接到宫中传唤的赵普丝毫都没有吃惊,他知道只要自己有用,赵光义一定会来找自己的。因此,在不卑不亢地拜见之后,他便收声站立一旁,等着赵光义说出他的目的。

赵光义对赵普说:“你曾经一度认为我不能继承皇位,在先帝面前挑拨我们的关系。现在我已经做了皇帝,你还有什么可说的吗?”

赵普说:“陛下能做皇帝是天命所归,而我在先帝面前也从来没有说过陛下的不是。

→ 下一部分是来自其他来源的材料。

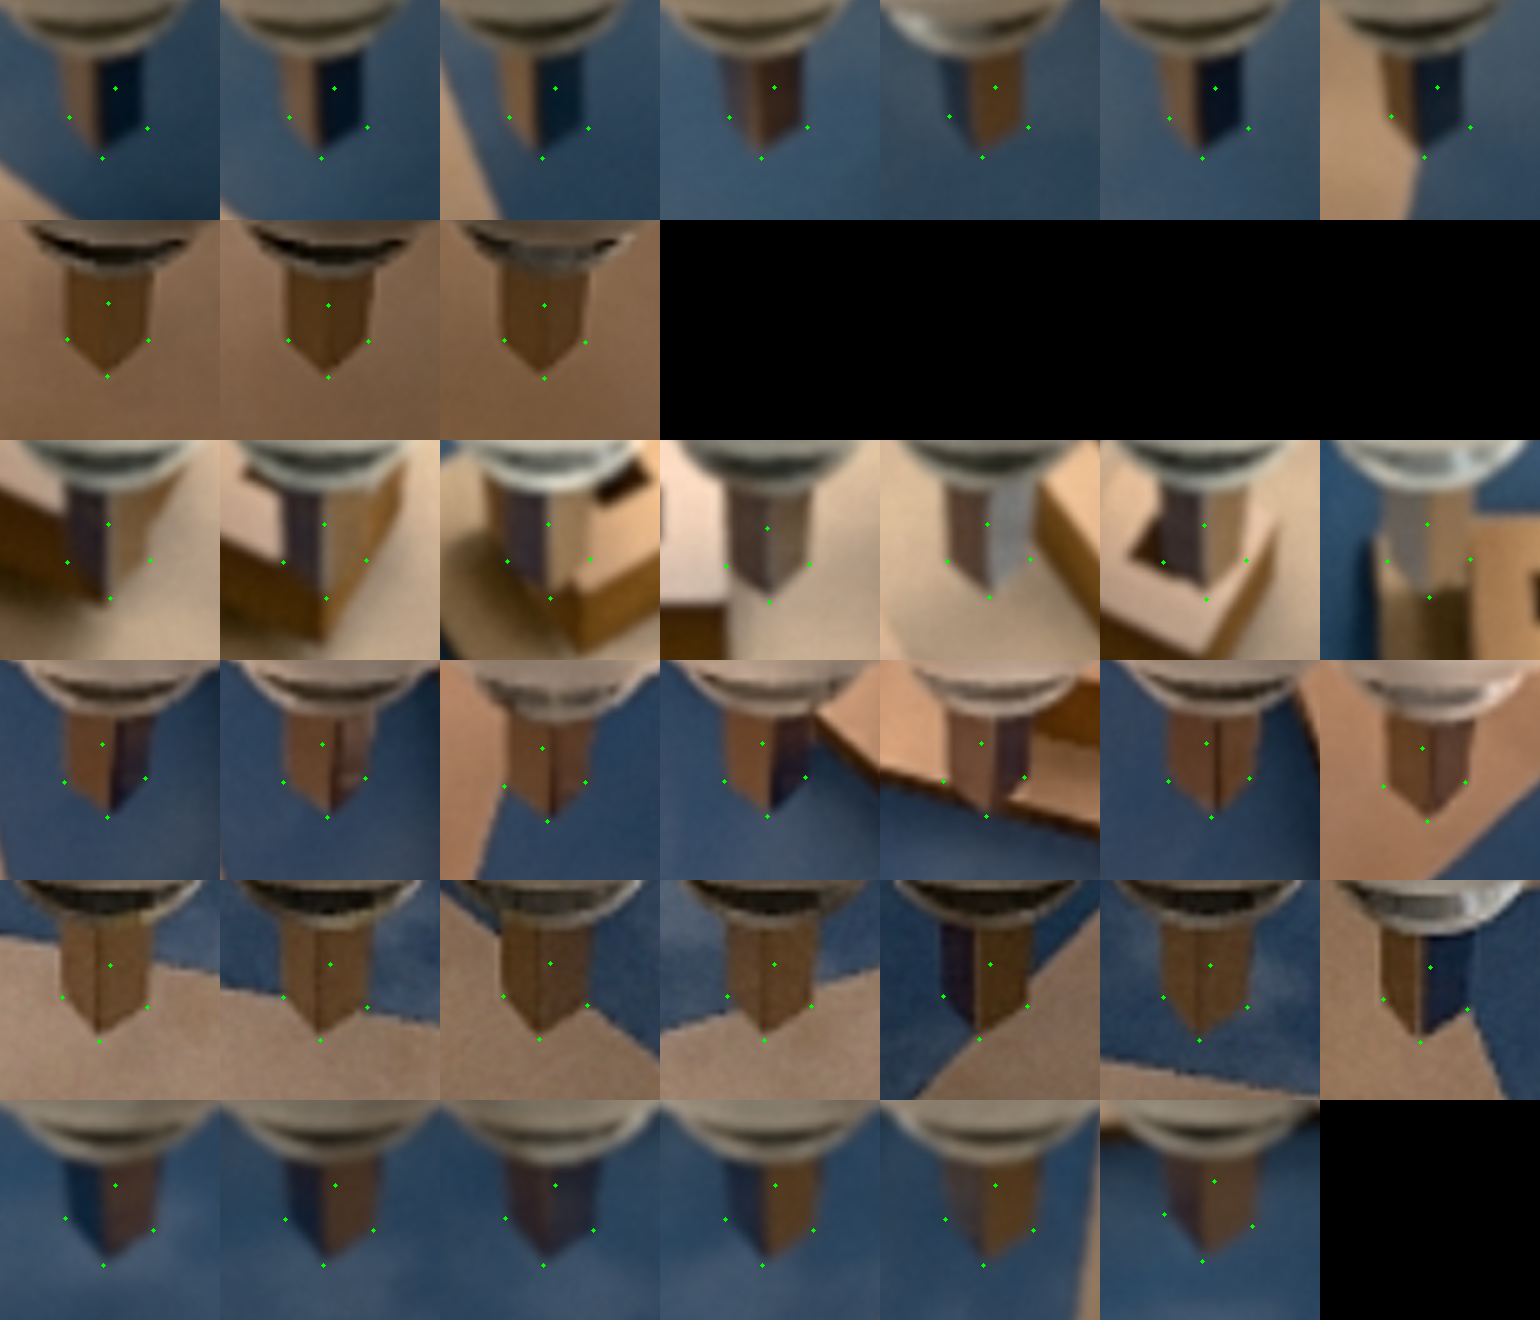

在我的眼中,陛下您忠孝全德,是不可多得的明君,是大宋的福祉,我又怎么会诋毁您呢?”

赵光义哈哈大笑说:“赵普啊赵普,你这么说来是要将以前的所作所为一笔抹杀吗?”

赵普却说:“我并不是胡言乱语,在我的奏疏中我确实是这么说的,不信的话,陛下可以派人去查一下。”

赵光义依言派人查找以前的奏折,果然发现赵普在被赵匡胤贬谪的时候,曾经上书说光义“忠孝全德”,对他大加赞赏。作为资深阴谋家的赵普,在自己便贬的时候留下了这封奏疏,就是为了日后赵光义一旦当权,可以成为自己翻身的理由,今天也果然派上了用场。

赵光义看着奏折,也不由得为赵普的深谋远虑所折服,虽然他明白赵普曾经对自己不利是千真万确,但这次找他来既然不是为了算老账,也就不再计较。他转而对赵普说:“据我所知,你和卢多逊一向不和。自从你被罢相之后,更是处处受他压制:你妹夫侯仁保在崤州做知州,他一直不让回京,最后还让他战死于岭外;你儿子赵承宗再婚时娶了高怀德的女儿,他也非常嫉恨,赵承宗婚后一月便被派往潭州。他处处逼迫你,你难道要一直隐忍吗?”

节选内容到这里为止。